Last year, as regular folks took to the street in frustration over their elected officials’ not listening to them, the media at first ignored them, then they made fun of them. When they realized they weren’t going away, they vilified them, then they distorted their message. That’s the category in which your cartoon falls.

If you don’t like the policy positions of the tea partiers, let’s discuss the issues on their merits. Instead you assume the attitude that if a person criticizes President Obama then he’s a racist; if you want the borders protected against illegal immigration, you’re a xenophobe; if you are for traditional marriage, you’re a homophobe; and if you’re not in favor of a mosque that teaches Sharia law being build within 600 feet of Ground Zero, you’re an Islamaphobe.

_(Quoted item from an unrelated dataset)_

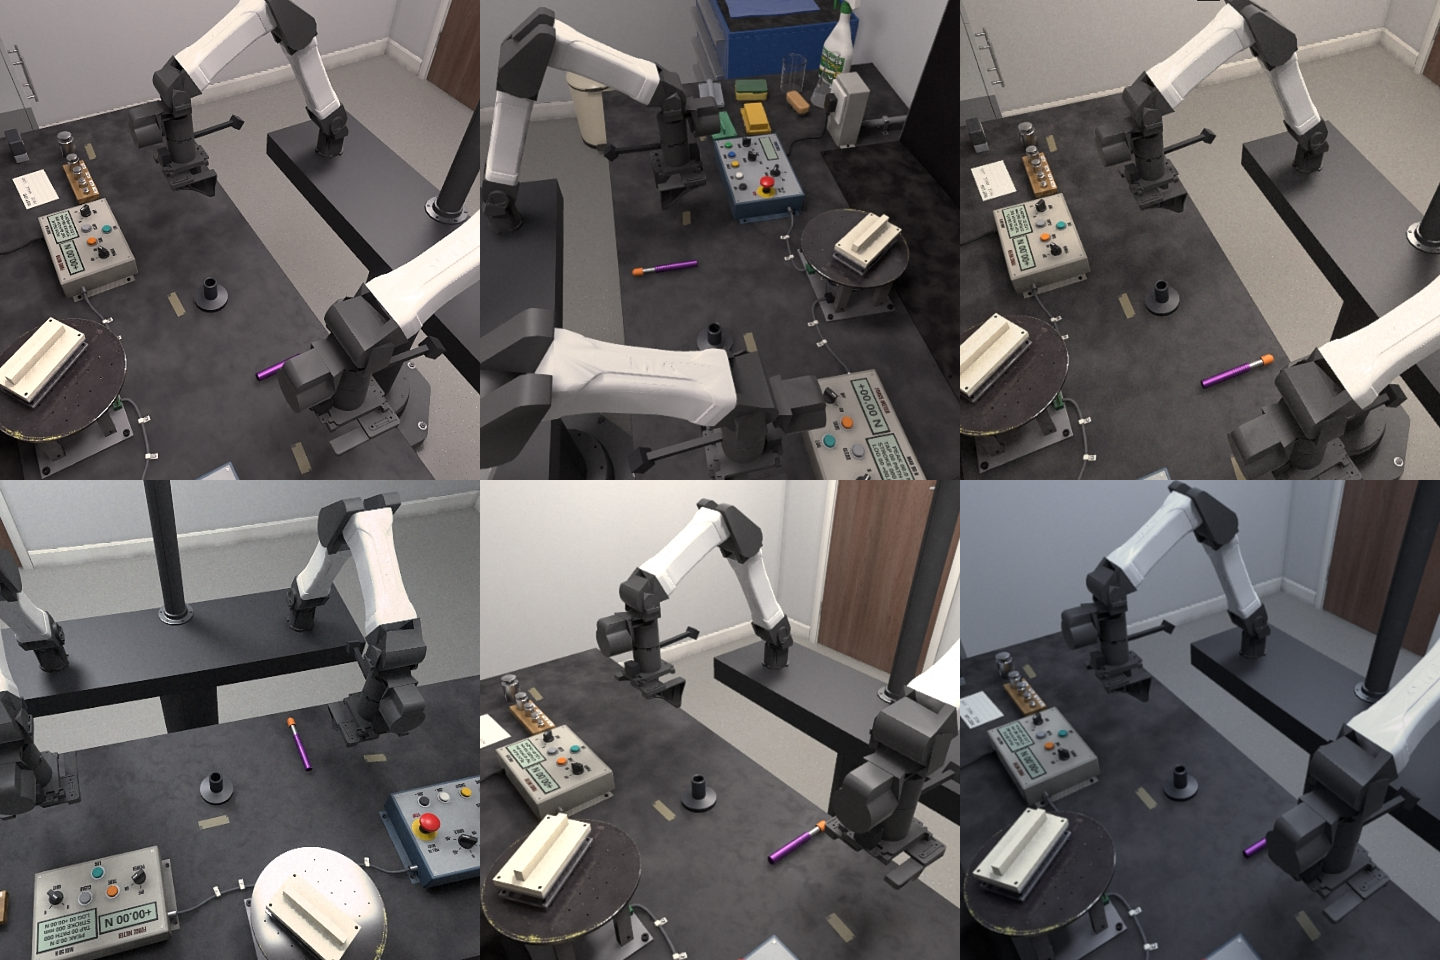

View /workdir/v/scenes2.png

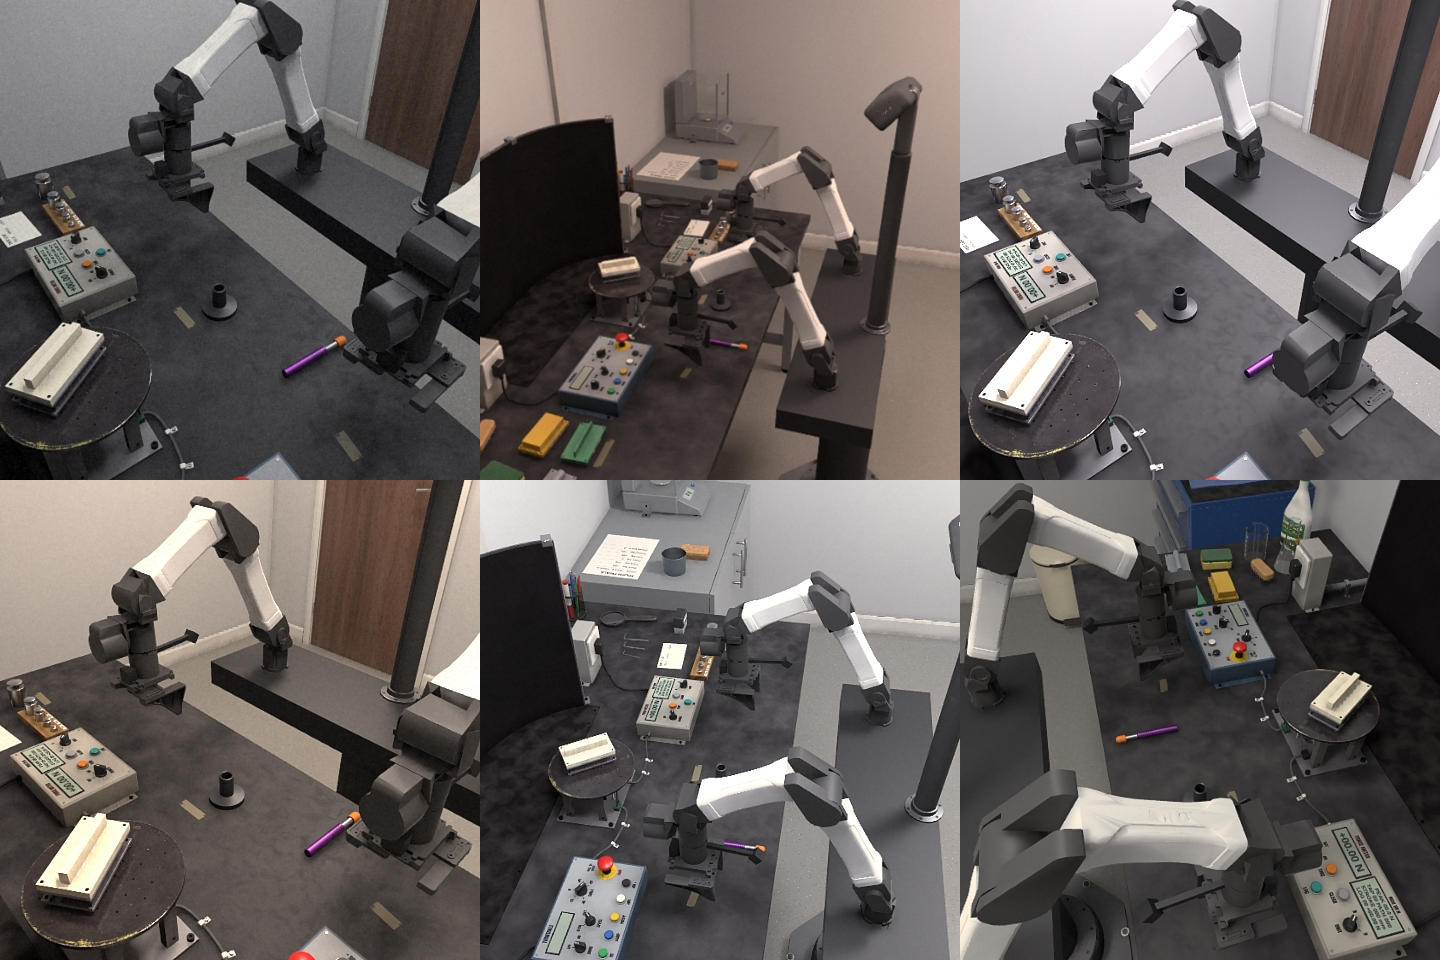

We had a Tea Party on the Covington Square, on Oct. 2. Several hundred people attended. We had bluegrass music, inspired speeches and appearances by political candidates. There was a lot of singing, laughing, and applauding. I saw no hint of bitterness, anger, prejudice, jingoism etc. mentioned in your cartoon. My 10-year old granddaughter held up a sign that said, "Honk, if you love freedom." Several hundred cars honked as they circled the square.

Too bad your paper chooses not to cover the event. Of course, if you are bigoted against the tea partiers and intolerant of their positions, why go to the trouble?